The 577-seat National Assembly had looked set to vote on draft legislation that would have made the practice illegal.

But the MP behind the bill withdrew it after lawmakers filed more than 500 amendments, many of them designed to take up parliamentary time and obstruct the vote.

“I’m so sorry,” Aymeric Caron, a La France insoumise (LFI) MP and animal rights’ campaigner, told the national assembly as he announced the decision in raucous and bad-tempered scenes.

Though public opinion is firmly in favour of outlawing the practice, the bill had already been expected to be rejected by a majority of lawmakers who
are wary about stirring up the bullfighting heartlands in the south of the country.

“We need to go towards a conciliation, an exchange,” President Emmanuel Macron said on Wednesday, adding that he did not expect the draft law to pass. “From where I am sitting, this is not a current priority.”

His government has urged members of the ruling centrist coalition not to support the text from the opposition LFI, even though many members are known to personally favour it.

During a first debate of the parliament’s law commission last week, a majority voted against the proposal by Caron, who denounced the “barbarism” of a tradition that was imported from Spain in the 1850s.

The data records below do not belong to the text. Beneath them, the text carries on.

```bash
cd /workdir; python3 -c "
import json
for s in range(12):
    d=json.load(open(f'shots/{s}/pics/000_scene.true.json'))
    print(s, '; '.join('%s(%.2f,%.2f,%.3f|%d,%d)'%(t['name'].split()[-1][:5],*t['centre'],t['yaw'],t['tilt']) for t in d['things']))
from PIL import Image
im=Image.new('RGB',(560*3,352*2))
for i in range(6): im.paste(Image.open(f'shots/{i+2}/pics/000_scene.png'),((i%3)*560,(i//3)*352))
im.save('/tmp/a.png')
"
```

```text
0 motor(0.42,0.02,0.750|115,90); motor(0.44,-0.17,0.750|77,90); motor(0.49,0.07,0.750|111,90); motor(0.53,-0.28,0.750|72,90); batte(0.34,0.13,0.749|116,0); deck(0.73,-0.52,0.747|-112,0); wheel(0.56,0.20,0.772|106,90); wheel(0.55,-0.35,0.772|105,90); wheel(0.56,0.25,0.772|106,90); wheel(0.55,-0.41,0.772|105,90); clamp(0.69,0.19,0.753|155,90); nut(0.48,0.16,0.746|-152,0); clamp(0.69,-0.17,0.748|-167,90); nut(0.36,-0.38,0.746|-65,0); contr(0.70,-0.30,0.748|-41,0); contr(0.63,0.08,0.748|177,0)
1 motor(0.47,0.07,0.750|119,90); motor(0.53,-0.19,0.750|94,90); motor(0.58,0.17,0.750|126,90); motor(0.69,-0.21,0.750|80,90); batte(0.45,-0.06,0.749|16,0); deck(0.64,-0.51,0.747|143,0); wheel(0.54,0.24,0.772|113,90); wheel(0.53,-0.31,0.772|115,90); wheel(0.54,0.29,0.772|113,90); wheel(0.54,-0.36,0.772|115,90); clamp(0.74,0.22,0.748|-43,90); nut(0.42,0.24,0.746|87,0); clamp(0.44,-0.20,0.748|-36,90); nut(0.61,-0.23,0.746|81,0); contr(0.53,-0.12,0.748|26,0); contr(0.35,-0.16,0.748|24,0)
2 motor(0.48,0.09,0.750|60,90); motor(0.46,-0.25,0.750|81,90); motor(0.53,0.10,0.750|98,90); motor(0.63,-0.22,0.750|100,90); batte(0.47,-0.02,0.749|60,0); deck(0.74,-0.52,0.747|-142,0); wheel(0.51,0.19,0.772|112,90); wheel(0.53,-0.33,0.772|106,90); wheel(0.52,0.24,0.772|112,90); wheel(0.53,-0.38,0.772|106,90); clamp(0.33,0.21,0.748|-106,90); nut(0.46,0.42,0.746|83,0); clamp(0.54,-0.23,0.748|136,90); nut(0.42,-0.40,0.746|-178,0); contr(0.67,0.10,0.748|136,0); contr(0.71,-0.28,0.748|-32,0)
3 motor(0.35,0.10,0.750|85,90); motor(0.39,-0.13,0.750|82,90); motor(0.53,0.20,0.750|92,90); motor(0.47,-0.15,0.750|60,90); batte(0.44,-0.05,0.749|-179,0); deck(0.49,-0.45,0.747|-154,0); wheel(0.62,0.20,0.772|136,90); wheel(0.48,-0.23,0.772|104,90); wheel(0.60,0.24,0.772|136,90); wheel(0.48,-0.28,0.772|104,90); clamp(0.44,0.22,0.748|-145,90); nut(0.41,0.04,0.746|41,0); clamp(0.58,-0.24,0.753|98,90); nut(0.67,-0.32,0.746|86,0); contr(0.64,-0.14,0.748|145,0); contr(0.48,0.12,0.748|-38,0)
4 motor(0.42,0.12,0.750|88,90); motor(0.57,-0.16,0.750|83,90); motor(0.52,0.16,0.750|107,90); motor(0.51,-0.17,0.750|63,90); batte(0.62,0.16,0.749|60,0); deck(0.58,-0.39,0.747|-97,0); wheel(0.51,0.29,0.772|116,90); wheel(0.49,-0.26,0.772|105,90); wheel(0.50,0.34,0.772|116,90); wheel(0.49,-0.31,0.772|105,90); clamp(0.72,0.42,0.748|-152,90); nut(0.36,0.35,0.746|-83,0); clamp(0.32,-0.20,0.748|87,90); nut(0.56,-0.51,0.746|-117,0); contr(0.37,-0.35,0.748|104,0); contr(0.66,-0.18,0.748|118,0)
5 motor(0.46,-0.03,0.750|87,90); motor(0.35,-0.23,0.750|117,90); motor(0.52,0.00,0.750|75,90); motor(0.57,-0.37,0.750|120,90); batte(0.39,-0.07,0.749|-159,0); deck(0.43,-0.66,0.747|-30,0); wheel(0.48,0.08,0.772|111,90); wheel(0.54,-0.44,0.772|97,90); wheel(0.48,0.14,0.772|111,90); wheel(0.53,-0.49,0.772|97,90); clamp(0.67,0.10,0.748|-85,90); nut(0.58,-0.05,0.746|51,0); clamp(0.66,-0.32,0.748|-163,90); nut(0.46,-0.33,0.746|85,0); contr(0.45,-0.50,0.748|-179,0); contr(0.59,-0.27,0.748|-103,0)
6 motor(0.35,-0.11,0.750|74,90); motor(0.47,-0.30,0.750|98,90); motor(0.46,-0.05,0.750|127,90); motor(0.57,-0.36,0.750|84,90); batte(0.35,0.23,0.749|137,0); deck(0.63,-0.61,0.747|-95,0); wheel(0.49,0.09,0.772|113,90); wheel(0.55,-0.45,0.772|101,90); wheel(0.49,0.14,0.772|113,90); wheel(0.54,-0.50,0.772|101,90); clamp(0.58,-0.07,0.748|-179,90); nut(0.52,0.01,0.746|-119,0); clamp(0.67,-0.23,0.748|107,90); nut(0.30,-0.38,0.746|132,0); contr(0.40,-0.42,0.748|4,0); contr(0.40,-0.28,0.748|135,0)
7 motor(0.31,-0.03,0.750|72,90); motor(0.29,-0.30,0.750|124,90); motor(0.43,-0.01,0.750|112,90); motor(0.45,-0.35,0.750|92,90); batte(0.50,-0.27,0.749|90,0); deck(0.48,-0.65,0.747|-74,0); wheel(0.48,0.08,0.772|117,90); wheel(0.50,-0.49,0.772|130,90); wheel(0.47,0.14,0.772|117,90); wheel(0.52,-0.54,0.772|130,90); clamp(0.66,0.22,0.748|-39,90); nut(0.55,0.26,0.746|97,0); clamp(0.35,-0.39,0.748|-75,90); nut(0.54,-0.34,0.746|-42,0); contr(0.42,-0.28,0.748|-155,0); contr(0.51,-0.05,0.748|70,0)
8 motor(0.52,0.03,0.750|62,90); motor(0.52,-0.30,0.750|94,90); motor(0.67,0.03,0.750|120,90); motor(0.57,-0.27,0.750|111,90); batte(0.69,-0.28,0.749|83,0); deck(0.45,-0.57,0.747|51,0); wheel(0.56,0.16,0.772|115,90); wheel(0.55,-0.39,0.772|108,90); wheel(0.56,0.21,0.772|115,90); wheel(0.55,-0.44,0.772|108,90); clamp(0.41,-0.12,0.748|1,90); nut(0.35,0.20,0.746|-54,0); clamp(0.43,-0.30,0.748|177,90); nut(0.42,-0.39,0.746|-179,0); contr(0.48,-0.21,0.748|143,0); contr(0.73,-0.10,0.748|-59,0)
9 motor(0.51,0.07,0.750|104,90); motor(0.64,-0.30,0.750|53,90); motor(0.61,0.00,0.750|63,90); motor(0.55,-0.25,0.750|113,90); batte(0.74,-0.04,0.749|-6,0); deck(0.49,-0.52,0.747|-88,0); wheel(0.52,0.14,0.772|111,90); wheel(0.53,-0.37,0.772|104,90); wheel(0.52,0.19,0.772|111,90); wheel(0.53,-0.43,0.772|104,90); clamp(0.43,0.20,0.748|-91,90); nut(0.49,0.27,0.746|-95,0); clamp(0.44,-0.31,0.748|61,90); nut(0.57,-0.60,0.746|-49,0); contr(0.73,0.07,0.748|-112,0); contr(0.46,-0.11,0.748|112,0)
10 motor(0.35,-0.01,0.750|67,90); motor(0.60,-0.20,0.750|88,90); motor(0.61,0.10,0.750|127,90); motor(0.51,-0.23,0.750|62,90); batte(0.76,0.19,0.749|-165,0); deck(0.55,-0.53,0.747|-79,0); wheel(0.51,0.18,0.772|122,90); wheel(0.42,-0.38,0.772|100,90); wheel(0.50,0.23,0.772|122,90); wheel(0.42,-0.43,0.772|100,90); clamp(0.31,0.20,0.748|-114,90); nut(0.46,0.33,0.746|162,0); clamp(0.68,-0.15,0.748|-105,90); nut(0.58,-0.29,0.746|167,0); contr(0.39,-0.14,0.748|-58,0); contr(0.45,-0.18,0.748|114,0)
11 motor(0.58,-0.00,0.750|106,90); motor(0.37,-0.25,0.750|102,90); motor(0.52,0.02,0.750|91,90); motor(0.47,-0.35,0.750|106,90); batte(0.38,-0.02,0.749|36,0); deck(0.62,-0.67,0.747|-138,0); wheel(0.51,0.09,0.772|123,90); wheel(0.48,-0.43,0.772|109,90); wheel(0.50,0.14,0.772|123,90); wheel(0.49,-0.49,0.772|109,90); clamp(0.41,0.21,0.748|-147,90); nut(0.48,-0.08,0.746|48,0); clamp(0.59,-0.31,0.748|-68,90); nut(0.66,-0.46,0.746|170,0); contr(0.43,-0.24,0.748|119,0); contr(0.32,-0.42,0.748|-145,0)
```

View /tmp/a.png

“Caron has antagonised people instead of trying to smooth it over,” a lawmaker from Macron’s party told AFP on condition of anonymity.

The bill proposed modifying an existing law penalising animal cruelty to remove exemptions for bullfights that can be shown to be “uninterrupted local
traditions”.

These are granted in towns such as Bayonne and Mont-de-Marsan in south west France and along the Mediterranean coast including Arles, Beziers and Nîmes.

Around 1,000 bulls are killed each year in France, according to the Observatoire National des Cultures Taurines.

READ ALSO EXPLAINED: Could bullfighting finally be banned in France?

Many so-called “bull towns” depend on the shows for tourism and see the culture of bull-breeding and the spectacle of the fight as part of their way of life – idolised by artists from Ernest Hemingway to Pablo Picasso.

They organised demonstrations last Saturday, while animal rights protesters gathered in Paris – highlighting the north-south and rural-versus-Paris divide at the heart of the debate.

“Caron, in a very moralising tone, wants to explain to us, from Paris, what is good or bad in the south,” the mayor of Mont-de-Marsan, Charles Dayot, told AFP recently.

Other defenders of “la Corrida” in France view the focus on the sport as hypocritical when factory farms and industrial slaughter houses are overlooked.

“These animals die too and we don’t talk enough about it,” said Dalia Navarro, who formed the pro-bullfighting group Les Andalouses in southern Arles.

Modern society “has more and more difficulty in accepting seeing death. But la Corrida tackles death, which is often a taboo subject,” she told AFP.

Previous judicial attempts to outlaw bullfighting have repeatedly failed, with courts routinely rejecting lawsuits lodged by animal rights activists, most recently in July 2021 in Nîmes.

The debate in France about the ethics of killing animals for entertainment is echoed in other countries with bullfighting histories, including Spain and Portugal as well as Mexico, Colombia and Venezuela.

In June, a judge in Mexico City ordered an indefinite suspension of bullfighting in the capital’s historic bullring, the largest in the world.

The first bullfight took place in France in 1853 in Bayonne to honour Eugenie de Montijo, the Spanish wife of Napoleon III.